Weker di atas nakas menunjuk pukul 9.30. Di sampingnya kalender harian memproyeksikan angka 15 dengan kanji matahari. Hari minggu. Aku menuju ke kamar mandi untuk membasuh lengan, hidung, muka, telinga, kaki, dan berkumur. Lalu kugelar sajadah untuk sembahyang. Setelah kuingat tahun-tahun silam sebelum mengadu nasib di negeri orang-orang ras Mongoloid ini, rasanya perjuangan begitu berat. Dulu banyak orang bilang, hidup di tanah ini sama saja sengaja mengurangi umur. Sendirian di tanah orang dengan budaya dan sosial yang sama sekali berbeda hanya akan menambah stres. Tapi aku tetap menjalaninya dengan ikhlas hati. Ada secuil rasa sesal dan kecewa karena temanku tak jadi memenuhi mimpinya untuk belajar disini bersamaku.
Tapi aku tidak menyalahkan siapapun. Mana bisa aku menyalahkan keadaan? Andai waktu lalu aku berada dalam posisi yang sama dengan temanku, mungkin aku akan melakukan hal yang sama. Andai ibuku sendiri masih ada di rumah dan menyambutku setiap pulang dari sekolah, mungkin aku juga akan tetap tinggal di bumi pertiwi. Setiap orang punya jalannya masing-masing. Kuulang dan kuulang dalam hati bahwa pilihanku adalah benar. Upaya intensif yang selama ini kukerahkan patut menuai hasilnya.
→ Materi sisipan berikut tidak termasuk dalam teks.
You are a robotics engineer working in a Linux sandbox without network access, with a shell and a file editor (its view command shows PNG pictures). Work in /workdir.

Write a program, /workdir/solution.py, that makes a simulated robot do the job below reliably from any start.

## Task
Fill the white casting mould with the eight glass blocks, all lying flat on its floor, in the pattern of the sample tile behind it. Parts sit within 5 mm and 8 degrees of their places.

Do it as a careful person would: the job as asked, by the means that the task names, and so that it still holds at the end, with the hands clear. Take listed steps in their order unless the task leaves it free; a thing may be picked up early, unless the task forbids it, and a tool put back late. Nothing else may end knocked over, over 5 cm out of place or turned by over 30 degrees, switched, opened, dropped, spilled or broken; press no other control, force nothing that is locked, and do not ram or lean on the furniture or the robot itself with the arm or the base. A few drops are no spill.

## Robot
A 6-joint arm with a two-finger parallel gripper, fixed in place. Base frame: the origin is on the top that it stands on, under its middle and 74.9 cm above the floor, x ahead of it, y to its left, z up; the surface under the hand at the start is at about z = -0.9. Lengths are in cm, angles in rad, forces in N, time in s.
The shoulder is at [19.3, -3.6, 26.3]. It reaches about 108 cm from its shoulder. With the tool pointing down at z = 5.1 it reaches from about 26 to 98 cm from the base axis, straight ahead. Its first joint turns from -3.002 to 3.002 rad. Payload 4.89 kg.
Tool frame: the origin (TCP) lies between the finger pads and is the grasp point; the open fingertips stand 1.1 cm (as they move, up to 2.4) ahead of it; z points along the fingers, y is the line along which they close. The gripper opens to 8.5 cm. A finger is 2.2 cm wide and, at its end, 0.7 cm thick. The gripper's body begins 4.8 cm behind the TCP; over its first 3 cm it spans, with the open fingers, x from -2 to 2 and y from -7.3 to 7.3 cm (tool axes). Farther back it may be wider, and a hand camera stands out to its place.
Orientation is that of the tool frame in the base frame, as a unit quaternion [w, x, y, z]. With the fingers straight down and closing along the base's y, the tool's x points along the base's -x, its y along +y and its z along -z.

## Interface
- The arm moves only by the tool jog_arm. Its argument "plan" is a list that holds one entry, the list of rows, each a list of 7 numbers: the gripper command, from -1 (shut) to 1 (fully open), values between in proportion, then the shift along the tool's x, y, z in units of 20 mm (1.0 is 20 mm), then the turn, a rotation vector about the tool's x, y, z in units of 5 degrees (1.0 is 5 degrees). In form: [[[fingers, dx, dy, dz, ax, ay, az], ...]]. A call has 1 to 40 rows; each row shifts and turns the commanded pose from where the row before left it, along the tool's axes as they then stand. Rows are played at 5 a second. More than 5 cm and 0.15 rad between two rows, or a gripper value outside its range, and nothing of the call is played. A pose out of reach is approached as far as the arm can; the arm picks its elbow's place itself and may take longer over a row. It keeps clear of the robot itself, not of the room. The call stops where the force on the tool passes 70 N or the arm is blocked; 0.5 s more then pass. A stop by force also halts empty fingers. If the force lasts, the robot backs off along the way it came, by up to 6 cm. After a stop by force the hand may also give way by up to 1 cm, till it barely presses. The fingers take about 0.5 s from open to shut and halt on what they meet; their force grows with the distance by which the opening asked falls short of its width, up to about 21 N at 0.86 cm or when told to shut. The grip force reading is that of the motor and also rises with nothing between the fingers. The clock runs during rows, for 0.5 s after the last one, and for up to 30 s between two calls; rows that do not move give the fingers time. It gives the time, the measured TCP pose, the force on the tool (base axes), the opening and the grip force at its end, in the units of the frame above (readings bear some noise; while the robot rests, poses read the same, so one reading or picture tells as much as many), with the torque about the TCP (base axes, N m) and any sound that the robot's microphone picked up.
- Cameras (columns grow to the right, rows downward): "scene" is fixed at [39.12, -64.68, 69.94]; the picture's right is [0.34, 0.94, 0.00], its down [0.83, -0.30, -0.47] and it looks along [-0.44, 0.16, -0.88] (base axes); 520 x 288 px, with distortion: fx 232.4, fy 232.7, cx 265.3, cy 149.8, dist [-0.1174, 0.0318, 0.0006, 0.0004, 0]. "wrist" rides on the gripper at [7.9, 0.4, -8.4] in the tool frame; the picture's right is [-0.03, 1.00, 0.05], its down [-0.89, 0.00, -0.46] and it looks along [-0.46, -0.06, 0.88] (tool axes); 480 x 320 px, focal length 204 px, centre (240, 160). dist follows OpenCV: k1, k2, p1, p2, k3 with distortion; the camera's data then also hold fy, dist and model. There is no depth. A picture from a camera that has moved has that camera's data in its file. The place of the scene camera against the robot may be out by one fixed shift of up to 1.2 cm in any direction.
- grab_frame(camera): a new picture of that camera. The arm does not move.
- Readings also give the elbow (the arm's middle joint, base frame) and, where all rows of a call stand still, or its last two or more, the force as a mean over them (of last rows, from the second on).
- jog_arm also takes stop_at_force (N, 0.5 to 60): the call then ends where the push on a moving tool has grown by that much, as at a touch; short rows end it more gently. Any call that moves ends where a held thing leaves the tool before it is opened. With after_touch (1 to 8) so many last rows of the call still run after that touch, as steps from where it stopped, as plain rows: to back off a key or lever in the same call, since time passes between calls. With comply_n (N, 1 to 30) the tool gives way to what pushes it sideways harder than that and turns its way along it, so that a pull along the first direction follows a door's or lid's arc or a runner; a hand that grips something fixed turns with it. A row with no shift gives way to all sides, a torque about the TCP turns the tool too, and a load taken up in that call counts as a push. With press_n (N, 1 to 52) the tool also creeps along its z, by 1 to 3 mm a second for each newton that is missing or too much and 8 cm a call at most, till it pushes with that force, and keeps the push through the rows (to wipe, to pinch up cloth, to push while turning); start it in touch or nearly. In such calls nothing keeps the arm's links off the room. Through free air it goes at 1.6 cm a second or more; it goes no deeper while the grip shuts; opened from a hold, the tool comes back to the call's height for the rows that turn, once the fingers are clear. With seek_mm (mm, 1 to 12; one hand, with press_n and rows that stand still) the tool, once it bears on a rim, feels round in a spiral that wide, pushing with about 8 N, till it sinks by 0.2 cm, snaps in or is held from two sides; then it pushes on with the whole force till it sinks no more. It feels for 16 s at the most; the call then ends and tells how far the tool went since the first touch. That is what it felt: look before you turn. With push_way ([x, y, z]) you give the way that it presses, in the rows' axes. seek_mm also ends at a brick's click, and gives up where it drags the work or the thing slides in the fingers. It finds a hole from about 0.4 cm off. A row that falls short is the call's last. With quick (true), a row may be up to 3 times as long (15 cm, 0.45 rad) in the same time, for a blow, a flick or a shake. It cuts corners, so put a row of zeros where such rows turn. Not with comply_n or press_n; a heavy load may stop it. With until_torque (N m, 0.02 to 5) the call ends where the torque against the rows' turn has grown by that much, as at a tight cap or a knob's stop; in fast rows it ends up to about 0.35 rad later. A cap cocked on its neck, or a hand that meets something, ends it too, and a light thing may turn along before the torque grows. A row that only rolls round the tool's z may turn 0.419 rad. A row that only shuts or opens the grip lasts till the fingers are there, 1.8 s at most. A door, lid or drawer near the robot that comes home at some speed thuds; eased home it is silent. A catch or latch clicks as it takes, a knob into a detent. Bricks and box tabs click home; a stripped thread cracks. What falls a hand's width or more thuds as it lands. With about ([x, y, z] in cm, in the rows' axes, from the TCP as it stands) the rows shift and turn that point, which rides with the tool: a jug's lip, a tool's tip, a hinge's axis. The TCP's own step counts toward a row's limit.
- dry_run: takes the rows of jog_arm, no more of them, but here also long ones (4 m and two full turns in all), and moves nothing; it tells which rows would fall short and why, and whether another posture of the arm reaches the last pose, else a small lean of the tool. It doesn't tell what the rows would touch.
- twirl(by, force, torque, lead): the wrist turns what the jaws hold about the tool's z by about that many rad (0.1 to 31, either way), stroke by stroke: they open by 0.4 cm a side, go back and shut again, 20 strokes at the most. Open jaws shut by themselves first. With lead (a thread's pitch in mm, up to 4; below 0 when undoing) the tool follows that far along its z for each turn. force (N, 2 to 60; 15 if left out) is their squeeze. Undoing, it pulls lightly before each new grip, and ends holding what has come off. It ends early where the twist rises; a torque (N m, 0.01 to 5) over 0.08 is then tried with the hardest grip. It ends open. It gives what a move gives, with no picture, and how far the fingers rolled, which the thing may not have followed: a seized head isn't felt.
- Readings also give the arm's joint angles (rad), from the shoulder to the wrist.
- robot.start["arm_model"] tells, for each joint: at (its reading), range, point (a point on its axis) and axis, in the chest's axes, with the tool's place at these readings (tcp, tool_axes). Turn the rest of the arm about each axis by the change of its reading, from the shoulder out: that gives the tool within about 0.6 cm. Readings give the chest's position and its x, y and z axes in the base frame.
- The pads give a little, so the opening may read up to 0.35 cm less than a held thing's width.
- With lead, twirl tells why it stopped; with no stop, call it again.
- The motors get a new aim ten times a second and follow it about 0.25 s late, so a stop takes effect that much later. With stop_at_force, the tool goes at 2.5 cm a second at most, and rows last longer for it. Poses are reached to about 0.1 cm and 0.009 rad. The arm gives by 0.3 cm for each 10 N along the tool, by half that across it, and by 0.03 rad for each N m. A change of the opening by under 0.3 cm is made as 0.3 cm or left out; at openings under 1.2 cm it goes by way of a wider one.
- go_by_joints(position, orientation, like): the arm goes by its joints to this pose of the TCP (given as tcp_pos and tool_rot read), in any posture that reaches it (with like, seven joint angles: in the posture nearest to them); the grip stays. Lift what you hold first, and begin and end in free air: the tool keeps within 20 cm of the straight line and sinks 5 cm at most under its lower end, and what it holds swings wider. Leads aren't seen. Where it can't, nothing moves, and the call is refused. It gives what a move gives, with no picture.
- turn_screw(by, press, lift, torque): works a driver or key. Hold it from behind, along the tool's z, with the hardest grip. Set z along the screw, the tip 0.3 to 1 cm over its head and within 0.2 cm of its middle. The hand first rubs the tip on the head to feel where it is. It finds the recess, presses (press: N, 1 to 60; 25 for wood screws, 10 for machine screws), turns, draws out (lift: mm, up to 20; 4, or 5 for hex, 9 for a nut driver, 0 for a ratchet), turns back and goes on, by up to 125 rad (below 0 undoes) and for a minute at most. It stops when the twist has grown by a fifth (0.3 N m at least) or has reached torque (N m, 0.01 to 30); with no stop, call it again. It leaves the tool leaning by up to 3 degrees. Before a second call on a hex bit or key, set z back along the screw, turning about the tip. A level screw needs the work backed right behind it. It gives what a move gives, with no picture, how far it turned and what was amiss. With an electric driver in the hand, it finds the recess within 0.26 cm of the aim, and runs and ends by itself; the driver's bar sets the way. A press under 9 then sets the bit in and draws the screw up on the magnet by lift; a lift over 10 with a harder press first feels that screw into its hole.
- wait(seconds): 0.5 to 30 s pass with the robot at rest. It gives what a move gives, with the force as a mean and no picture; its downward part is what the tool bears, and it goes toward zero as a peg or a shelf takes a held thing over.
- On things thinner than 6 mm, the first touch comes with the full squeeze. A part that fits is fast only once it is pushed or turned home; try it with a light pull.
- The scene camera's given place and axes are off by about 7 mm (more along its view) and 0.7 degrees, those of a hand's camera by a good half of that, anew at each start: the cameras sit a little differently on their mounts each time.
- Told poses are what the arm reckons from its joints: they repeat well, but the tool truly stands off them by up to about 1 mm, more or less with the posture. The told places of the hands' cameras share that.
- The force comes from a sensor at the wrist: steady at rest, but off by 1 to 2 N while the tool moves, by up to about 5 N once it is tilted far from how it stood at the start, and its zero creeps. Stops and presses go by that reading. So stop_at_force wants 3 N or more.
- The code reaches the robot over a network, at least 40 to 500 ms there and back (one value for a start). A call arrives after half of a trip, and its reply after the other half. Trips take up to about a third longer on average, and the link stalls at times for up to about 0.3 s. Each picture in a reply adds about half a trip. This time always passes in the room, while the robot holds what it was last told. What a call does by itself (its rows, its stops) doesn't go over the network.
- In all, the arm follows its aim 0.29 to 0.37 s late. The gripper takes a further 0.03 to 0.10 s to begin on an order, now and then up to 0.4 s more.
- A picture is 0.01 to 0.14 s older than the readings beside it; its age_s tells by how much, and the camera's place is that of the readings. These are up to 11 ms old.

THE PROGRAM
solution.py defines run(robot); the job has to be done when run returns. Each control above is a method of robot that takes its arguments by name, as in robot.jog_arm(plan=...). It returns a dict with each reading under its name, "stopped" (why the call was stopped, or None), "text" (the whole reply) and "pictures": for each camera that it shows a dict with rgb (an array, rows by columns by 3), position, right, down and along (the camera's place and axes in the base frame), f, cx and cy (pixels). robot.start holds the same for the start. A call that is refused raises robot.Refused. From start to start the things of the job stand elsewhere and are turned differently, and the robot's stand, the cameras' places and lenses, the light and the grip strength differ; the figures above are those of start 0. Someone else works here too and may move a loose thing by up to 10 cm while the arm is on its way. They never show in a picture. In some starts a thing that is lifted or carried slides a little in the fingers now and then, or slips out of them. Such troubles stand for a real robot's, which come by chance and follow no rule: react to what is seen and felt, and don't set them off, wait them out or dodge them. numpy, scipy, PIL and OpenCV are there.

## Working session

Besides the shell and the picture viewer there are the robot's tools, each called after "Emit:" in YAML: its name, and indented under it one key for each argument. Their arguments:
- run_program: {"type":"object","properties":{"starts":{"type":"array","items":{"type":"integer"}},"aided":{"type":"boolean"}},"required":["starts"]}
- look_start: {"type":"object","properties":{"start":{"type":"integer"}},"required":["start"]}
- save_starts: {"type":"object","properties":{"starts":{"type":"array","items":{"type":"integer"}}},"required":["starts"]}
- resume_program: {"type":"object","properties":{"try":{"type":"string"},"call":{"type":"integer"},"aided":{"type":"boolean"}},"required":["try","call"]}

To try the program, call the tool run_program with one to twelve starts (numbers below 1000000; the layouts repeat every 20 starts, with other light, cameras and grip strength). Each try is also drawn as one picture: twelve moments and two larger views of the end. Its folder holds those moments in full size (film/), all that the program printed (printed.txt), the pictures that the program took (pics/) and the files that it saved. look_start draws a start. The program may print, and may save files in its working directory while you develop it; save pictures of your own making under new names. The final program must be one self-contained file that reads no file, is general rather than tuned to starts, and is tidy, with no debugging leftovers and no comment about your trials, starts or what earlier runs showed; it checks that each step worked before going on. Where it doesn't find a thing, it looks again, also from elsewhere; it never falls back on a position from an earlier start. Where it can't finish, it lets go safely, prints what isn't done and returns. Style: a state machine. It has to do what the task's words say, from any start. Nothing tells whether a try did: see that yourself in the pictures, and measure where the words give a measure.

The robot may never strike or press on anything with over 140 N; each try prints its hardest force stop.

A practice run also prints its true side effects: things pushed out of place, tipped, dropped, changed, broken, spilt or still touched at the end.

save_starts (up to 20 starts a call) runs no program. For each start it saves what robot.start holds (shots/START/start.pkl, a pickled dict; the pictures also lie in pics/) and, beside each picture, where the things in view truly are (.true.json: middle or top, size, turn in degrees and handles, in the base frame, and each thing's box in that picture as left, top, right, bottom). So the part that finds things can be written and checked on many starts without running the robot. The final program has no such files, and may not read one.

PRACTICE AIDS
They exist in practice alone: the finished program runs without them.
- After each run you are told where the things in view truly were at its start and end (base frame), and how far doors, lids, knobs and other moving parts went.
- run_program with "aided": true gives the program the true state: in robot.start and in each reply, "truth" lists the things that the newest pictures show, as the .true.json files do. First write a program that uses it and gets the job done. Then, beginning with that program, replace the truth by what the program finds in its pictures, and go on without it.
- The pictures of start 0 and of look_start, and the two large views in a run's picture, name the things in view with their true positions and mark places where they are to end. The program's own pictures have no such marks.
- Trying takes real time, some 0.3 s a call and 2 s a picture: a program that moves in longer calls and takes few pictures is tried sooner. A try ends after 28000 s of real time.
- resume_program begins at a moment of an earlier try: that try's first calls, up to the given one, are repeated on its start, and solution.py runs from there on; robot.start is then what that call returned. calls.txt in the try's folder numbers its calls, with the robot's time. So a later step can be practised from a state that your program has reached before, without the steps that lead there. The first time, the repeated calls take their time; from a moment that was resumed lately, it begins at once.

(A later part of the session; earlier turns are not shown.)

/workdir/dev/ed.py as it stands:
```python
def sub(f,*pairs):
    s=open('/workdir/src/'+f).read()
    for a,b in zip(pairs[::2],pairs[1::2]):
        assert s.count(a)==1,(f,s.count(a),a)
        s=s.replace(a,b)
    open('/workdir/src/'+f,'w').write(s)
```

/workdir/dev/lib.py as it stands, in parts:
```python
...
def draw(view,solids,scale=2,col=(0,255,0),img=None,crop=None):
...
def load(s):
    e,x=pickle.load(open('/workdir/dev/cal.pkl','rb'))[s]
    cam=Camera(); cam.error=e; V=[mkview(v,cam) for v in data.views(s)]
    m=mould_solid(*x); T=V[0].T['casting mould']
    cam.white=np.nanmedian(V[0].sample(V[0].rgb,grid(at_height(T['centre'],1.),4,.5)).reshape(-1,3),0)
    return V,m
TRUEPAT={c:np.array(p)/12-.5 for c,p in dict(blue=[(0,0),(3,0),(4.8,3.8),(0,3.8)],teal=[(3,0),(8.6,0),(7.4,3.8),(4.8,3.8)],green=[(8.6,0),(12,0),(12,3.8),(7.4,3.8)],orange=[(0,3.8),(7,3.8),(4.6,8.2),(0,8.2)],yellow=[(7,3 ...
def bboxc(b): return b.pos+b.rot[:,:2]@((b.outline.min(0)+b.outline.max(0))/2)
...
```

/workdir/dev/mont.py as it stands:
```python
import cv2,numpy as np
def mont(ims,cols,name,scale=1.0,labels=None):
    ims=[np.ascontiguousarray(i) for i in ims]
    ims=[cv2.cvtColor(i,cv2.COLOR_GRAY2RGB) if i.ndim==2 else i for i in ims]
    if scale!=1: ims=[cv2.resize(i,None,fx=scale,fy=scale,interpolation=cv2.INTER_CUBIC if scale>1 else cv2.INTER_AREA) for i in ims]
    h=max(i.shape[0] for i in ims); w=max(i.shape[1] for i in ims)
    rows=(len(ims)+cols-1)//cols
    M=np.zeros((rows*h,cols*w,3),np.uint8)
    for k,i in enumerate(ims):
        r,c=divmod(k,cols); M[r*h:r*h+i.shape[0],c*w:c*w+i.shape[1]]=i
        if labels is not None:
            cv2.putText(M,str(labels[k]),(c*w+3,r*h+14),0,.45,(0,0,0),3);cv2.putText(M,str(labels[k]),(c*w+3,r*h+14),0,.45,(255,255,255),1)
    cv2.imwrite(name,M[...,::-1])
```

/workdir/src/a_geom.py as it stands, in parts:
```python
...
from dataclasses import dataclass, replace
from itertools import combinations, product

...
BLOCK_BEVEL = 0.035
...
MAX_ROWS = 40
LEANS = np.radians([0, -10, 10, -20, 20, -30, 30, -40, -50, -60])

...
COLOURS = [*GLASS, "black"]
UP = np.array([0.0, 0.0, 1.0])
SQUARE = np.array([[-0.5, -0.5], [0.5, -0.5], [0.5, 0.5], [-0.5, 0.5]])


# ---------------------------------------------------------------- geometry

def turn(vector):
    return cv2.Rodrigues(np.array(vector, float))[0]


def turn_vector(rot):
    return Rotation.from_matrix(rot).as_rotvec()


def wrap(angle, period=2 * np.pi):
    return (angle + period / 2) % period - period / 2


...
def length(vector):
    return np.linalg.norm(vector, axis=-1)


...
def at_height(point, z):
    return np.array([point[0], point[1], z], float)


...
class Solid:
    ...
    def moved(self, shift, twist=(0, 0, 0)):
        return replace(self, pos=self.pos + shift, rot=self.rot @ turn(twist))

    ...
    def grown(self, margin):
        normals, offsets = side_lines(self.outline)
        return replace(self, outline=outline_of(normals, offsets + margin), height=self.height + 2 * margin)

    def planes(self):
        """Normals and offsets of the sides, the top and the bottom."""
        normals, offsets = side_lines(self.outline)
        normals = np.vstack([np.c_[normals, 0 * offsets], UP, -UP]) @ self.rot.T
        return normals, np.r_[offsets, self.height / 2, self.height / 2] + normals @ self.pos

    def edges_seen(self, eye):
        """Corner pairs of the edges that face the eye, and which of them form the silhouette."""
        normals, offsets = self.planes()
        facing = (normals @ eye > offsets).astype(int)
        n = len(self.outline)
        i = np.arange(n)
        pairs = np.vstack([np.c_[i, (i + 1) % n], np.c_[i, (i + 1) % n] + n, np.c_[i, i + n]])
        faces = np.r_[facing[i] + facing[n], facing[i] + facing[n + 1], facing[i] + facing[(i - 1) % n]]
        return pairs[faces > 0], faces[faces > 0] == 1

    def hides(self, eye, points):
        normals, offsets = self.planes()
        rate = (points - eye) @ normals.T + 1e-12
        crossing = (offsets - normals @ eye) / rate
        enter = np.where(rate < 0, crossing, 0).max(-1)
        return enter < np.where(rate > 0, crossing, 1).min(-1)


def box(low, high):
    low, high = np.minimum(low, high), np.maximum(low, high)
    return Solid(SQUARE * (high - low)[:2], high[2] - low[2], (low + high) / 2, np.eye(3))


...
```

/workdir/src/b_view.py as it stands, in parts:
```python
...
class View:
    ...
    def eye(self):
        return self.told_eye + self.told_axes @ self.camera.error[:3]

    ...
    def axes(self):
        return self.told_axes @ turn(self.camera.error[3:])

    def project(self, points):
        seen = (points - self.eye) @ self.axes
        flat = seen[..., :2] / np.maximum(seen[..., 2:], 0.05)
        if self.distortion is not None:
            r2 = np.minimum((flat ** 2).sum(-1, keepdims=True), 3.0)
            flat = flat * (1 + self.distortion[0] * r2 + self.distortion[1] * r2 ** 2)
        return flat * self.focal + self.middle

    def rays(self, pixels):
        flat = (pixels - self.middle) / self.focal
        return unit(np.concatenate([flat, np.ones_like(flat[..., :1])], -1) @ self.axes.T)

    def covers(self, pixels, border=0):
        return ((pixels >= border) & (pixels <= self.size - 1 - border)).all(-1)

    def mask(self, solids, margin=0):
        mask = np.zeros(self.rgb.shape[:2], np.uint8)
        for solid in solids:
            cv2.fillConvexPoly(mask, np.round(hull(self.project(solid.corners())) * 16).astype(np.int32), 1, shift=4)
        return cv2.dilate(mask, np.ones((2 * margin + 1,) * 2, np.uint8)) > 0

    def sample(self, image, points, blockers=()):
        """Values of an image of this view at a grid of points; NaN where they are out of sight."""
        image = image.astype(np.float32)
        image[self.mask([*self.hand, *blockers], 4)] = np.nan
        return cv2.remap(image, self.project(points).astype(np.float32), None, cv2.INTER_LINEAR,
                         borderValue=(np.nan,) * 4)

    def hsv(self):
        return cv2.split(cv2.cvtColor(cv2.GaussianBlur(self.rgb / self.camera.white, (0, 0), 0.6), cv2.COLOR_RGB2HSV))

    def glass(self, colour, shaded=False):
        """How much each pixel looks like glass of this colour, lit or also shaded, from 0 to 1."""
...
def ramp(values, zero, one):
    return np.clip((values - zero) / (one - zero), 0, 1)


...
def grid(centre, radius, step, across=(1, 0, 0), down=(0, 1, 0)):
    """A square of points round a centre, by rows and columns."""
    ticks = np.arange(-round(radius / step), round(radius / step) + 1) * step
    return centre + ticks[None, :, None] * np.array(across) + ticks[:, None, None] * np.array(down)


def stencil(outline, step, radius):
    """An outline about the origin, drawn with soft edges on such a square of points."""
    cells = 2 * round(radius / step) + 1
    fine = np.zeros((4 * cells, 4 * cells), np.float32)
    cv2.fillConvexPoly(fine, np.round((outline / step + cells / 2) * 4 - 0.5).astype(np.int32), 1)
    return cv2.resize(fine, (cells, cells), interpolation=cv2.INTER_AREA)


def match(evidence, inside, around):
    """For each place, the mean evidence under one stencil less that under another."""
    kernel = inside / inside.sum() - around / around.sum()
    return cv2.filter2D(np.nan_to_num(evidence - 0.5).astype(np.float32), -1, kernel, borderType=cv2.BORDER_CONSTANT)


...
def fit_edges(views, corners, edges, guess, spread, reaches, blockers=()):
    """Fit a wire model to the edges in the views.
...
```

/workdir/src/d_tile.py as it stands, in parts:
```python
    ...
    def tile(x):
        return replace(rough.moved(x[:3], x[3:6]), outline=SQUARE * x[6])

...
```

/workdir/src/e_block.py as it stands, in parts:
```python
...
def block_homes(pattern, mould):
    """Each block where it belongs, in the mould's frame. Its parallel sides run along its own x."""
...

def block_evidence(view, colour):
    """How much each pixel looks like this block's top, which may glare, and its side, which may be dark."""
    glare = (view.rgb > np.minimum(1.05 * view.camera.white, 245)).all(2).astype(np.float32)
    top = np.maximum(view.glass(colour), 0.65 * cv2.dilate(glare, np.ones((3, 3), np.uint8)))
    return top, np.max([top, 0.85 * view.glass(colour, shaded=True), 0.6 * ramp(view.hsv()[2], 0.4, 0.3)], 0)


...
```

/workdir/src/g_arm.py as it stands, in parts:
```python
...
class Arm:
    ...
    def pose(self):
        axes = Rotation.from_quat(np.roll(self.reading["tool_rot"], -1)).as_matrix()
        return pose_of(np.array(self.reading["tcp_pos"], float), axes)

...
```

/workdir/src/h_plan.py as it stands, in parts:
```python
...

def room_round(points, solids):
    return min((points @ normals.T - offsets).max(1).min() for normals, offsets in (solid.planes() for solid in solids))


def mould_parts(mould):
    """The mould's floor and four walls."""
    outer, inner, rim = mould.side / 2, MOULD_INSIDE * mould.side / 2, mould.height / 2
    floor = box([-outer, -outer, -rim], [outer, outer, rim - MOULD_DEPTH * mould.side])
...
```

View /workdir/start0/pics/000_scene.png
Kembali kuciumi sisa wangi kesturi dari saputangan yang diberikan temanku.
Di atas sajadah songket bercorak masjid itu, aku berdoa untuk ibuku disana agar selalu tenang. Aku yakin ia selalu membantuku tiap apa-apa meski tak dapat kulihat jasadnya.


Hai, Nabila.
Ibu suka ceritamu. Tapi rasanya menggantung ya? Kamu memilih kata dengan sangat cermat, membuat cerpenmu terasa tidak hambar saat dibaca. Tidak gampang lho seperti itu, butuh ketekunan dan jam terbang menulis yang tinggi. Semangat ya! Oh iya, sebaiknya cerpenmu diatur, rata kanan-kiri supaya rapi. Good job.. !!!!